Banjarmasin, (Antaranews Kalsel) - Kepala Dinas Perindustrian dan Perdagangan Provinsi Kalimantan Selatan Birhasani mengatakan untuk mengembalikan masa keemasan industri rotan Kalimantan seluruh pimpinan daerah ini menuntut agar Kementerian Perdagangan dan Kementerian Perindustrian membuka kembali kran ekspor rotan.

Menurut Birhasani usai menghadiri pelantikan pejabat Pemprov Kalsel di siring Pasar Lama di Banjarmasin Jumat, tuntutan agar kran ekspor dibuka kembali telah disampaikan sejak beberapa tahun terakhir, namun hingga kini masih dalam proses kajian dari seluruh pihak terkait.

"Bukan hanya Kalsel yang berjuang agar kran ekspor rotan dibuka, tetapi seluruh pimpinan daerah di Kalimantan juga memiliki tuntutan sama, hanya saja yang resmi mengirimkan surat baru Kalsel," katanya.

Birhasani mengungkapka, berdasarkan jawaban surat yang disampaikan Gubernur Kalsel Sahbirin Noor ke Kementerian terkait, disampaikan bahwa pada saat ini harapan tersebut belum bisa dipenuhi, sehingga Permendag No.35/2011 tentang larangan ekspor rotan masih berlaku hingga kini.

Namun demikian, tambah dia, berdasarkan surat tersebut, kementerian terkait tidak menyatakan menolak seratus persen, tetapi akan mengkaji lebih mendalam, baik dari aspek perdagangan dan industri.

"Kalau dari Kementerian Perindustrian memang masih bertahan, rotan harus dikembangkan untuk memenuhi kebutuhan industri dalam negeri, namun demikian, ke depan akan tetap dilakukan kajian lebih mendalam," katanya.

Dalam waktu dekat, kata dia, Kementerian Perdagangan akan melakukan pertemuan dengan pelaku usaha di Kalsel, untuk menyosialisasikan potensi ekspor yang bisa digarap oleh pengusaha daerah.

Pada saat itu, tambah dia, pengusaha rotan akan diundang untuk hadir, sehingga bisa menyampaikan secara langsung keluhan dan keinginan mereka.

Sebelumnya, Sekretaris Jenderal Perhimpunan Petani Pedagang dan Industri Rotan Kalimantan (PEPPIRKA) Irwan Riadi mengatakan bahwa saat ini kondisi petani rotan benar-benar sangat memprihatinkan. Selain harga rotan yang anjlok, serapan rotan untuk industri dalam negeri kini juga hanya 15 persen.

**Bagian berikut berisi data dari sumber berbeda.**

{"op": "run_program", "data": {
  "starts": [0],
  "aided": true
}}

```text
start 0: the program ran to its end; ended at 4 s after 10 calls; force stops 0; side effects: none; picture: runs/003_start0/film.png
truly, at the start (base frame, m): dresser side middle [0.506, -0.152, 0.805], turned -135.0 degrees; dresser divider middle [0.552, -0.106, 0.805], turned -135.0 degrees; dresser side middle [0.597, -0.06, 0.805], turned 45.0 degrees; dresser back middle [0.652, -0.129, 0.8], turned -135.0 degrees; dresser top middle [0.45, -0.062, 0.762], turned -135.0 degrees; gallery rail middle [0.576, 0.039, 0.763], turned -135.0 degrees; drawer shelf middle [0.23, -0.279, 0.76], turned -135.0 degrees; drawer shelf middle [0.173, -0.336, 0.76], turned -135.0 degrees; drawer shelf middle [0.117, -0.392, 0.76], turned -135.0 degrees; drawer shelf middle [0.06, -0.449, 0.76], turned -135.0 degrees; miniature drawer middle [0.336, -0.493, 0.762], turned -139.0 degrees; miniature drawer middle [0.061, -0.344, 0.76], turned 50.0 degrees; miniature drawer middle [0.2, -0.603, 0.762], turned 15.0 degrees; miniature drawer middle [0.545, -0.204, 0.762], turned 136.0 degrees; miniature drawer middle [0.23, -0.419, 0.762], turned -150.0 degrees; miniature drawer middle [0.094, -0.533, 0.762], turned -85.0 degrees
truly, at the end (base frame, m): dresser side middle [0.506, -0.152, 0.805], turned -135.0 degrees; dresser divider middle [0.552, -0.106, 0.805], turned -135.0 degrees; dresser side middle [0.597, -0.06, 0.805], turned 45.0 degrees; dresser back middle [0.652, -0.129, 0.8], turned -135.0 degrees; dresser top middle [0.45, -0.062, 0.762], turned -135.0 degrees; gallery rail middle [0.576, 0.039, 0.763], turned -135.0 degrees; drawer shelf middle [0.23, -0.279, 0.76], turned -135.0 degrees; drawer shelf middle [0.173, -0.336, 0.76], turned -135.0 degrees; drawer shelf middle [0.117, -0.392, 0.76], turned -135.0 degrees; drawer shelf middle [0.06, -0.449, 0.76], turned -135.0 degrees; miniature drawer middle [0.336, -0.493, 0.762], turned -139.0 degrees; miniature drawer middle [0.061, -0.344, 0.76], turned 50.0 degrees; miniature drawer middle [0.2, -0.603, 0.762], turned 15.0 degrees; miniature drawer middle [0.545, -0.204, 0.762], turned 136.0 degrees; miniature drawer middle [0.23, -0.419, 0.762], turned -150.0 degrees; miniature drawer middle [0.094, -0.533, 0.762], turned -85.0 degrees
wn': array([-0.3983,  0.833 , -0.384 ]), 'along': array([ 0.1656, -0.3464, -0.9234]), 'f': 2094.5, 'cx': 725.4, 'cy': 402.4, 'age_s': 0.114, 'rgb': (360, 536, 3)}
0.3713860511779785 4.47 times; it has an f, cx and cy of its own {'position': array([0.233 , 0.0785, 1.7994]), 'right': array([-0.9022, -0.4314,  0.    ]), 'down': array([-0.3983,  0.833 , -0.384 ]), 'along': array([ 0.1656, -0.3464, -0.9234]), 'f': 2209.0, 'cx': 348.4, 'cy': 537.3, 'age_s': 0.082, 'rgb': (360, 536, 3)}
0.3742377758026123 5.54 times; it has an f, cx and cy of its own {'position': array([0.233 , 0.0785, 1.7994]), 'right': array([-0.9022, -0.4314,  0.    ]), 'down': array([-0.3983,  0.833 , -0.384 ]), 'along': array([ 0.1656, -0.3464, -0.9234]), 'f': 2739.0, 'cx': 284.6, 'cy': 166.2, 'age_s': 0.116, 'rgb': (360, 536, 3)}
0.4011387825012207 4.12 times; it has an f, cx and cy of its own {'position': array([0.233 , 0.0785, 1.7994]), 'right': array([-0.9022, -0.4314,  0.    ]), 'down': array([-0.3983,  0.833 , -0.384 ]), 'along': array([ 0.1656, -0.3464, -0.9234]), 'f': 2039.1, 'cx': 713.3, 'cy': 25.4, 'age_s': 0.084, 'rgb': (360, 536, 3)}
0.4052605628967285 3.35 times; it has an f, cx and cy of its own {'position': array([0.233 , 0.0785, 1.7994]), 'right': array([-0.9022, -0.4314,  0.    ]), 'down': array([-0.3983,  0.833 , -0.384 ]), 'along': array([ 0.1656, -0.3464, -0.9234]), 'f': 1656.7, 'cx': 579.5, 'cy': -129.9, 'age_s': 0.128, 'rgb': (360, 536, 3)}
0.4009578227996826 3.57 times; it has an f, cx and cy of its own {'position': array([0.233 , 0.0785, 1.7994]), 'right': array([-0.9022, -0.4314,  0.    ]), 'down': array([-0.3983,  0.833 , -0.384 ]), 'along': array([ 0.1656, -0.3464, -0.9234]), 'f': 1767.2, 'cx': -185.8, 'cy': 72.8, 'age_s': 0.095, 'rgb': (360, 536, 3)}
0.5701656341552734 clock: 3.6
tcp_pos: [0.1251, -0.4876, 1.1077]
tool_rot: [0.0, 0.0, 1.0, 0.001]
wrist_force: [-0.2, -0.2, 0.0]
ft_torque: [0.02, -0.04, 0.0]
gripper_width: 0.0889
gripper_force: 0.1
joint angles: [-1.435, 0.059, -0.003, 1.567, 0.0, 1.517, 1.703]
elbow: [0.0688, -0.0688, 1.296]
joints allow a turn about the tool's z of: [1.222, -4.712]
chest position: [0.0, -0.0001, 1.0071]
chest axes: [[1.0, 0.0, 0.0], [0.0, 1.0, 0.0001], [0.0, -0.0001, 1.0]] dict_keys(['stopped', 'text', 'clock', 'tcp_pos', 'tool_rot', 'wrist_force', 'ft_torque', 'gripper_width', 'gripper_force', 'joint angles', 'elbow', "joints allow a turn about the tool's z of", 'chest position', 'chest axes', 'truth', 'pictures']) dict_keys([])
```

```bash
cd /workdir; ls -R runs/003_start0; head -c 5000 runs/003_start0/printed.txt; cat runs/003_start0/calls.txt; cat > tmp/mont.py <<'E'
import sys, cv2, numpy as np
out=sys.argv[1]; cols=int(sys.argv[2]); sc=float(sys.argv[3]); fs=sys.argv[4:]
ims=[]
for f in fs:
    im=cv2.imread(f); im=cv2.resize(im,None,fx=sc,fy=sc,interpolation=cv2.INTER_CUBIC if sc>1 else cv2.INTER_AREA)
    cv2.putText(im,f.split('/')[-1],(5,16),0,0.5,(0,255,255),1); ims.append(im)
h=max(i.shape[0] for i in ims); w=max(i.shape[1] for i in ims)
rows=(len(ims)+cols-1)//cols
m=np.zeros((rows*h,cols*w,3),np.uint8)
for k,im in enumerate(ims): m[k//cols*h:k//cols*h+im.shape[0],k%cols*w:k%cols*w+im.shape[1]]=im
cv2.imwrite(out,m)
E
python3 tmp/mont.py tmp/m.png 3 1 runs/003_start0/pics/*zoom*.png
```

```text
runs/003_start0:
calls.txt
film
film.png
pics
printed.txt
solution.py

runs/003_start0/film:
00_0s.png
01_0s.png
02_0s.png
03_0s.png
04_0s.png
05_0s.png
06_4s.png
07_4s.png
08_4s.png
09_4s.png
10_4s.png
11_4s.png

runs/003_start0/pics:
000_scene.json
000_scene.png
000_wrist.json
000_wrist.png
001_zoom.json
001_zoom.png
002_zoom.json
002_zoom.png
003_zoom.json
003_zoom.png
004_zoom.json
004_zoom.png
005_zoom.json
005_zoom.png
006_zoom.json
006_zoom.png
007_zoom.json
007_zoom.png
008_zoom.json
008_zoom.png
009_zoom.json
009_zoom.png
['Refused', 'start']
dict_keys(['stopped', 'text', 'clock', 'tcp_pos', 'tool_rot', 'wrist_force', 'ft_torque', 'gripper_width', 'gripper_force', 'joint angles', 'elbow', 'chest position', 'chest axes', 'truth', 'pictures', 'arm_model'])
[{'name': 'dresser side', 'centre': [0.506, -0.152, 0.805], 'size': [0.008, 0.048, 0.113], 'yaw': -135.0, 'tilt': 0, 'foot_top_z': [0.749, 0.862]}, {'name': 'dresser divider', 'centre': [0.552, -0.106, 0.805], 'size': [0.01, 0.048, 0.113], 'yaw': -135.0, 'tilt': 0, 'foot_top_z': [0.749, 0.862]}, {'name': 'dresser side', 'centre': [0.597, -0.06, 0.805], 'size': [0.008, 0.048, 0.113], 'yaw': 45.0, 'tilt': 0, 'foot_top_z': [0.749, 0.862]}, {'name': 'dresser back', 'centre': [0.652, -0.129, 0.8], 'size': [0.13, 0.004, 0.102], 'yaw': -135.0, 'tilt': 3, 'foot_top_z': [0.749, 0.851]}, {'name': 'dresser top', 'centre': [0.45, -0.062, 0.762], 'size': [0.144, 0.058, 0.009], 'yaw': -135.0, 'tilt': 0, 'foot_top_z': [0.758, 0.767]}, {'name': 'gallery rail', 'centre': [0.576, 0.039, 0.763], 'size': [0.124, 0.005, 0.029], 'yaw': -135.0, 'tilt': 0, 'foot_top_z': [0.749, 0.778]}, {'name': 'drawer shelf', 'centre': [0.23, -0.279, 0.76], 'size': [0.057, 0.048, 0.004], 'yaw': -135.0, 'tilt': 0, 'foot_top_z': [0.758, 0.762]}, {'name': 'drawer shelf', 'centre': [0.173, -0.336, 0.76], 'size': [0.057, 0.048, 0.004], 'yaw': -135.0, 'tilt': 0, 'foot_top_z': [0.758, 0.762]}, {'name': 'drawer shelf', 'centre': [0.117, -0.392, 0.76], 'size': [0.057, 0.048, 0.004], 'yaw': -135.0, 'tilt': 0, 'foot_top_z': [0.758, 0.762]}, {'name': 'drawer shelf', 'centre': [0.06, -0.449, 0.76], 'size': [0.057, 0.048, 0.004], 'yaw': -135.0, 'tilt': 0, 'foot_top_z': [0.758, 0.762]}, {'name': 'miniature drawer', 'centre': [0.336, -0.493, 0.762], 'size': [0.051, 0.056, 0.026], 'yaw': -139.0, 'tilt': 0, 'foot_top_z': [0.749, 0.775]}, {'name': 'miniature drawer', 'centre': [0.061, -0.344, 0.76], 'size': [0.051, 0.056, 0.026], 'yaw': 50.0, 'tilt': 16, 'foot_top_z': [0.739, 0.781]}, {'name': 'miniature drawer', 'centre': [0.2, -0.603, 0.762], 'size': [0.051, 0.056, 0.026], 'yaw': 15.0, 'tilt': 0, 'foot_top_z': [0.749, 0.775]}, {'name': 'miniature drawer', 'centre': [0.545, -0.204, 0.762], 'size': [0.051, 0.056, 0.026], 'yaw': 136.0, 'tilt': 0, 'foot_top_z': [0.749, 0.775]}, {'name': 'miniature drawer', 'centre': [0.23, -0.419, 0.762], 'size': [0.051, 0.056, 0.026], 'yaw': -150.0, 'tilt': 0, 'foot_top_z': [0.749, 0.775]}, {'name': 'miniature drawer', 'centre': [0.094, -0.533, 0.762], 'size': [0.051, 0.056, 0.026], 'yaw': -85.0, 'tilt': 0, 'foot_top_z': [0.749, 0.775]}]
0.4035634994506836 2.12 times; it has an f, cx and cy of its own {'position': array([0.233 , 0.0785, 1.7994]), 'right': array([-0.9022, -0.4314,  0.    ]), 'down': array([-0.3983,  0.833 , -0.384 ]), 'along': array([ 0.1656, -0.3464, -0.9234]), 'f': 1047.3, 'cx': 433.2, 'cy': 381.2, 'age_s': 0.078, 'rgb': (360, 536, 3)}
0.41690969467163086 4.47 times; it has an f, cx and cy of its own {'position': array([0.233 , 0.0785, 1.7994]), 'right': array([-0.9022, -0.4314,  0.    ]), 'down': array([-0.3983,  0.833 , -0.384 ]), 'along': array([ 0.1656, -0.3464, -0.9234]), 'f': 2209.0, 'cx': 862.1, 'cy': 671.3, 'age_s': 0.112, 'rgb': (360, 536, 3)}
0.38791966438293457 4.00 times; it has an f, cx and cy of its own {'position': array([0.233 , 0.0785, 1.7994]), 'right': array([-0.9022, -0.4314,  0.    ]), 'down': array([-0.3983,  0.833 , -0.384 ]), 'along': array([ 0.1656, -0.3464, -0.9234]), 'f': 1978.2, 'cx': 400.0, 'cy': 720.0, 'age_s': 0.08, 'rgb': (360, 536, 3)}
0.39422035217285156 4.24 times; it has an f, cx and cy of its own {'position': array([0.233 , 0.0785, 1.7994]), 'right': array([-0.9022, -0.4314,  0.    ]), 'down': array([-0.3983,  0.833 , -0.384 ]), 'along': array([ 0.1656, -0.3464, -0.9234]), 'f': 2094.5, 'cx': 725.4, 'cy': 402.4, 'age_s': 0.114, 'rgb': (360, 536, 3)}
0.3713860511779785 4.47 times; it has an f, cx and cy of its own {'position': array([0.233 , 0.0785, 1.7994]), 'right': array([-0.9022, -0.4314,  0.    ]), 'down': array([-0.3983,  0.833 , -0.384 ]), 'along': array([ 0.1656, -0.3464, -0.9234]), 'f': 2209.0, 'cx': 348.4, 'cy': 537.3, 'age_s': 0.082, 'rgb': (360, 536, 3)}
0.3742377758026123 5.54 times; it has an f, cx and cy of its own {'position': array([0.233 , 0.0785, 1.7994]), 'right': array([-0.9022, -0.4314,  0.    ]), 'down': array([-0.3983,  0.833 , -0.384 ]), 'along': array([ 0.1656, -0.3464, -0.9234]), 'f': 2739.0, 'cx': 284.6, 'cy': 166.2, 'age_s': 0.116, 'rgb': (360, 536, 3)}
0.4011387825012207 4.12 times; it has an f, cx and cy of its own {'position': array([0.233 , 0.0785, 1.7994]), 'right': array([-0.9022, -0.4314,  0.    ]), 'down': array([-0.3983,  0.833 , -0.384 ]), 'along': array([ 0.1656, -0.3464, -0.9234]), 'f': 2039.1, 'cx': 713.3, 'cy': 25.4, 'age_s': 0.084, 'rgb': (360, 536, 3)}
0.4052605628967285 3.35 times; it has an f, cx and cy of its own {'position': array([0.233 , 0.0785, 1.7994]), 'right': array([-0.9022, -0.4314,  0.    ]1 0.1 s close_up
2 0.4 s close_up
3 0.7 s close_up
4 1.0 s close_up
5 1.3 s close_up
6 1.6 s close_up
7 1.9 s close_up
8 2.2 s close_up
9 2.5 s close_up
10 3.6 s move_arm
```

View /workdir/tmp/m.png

Sebelumnya, Irwan mengatakan larangan ekspor rotan tidak hanya merugikan petani tetapi juga pemerintah yang kehilangan pendapatan dari cukai rotan hingga Rp54 miliar per tahun.

Menurut Irwan, berdasarkan data yang dia dapat dari beberapa perusahaan eksportir, sebelum ditutup pendapatan cukai Kalsel, khusus untuk rotan tidak kurang dari Rp54 miliar per tahun.

Setiap kontainer, kata Irwan, eksportir harus membayar ke bea cukai secara resmi sebesar Rp27 juta per kontainer, setiap bulan, pengiriman rotan setengah jadi ke berbagai negara mencapai 200 kontaier, jadi Rp27 juta dikalikan 200 kontainer menjadi Rp5,4 miliar per bulan.

"Jumlah tersebut, bila dikalikan sepuluh bulan saja, maka pendapatan dari cukai tersebut bisa mencapai Rp54 miliar per sepuluh bulan," katanya.

Kini, kata dia, pendapatan pemerintah dari cukai tersebut nol, karena sejak dikeluarkannya keputusan larangan ekspor rotan, pengusaha maupun petani rotan tidak lagi bisa menjual rotannya.

Bahkan beberapa perusahaan rotan, kini juga banyak gulung tikar, karena menderita kerugian, akibat stok rotan kualitas ekspor siap kirim tidak jadi bisa dikirim.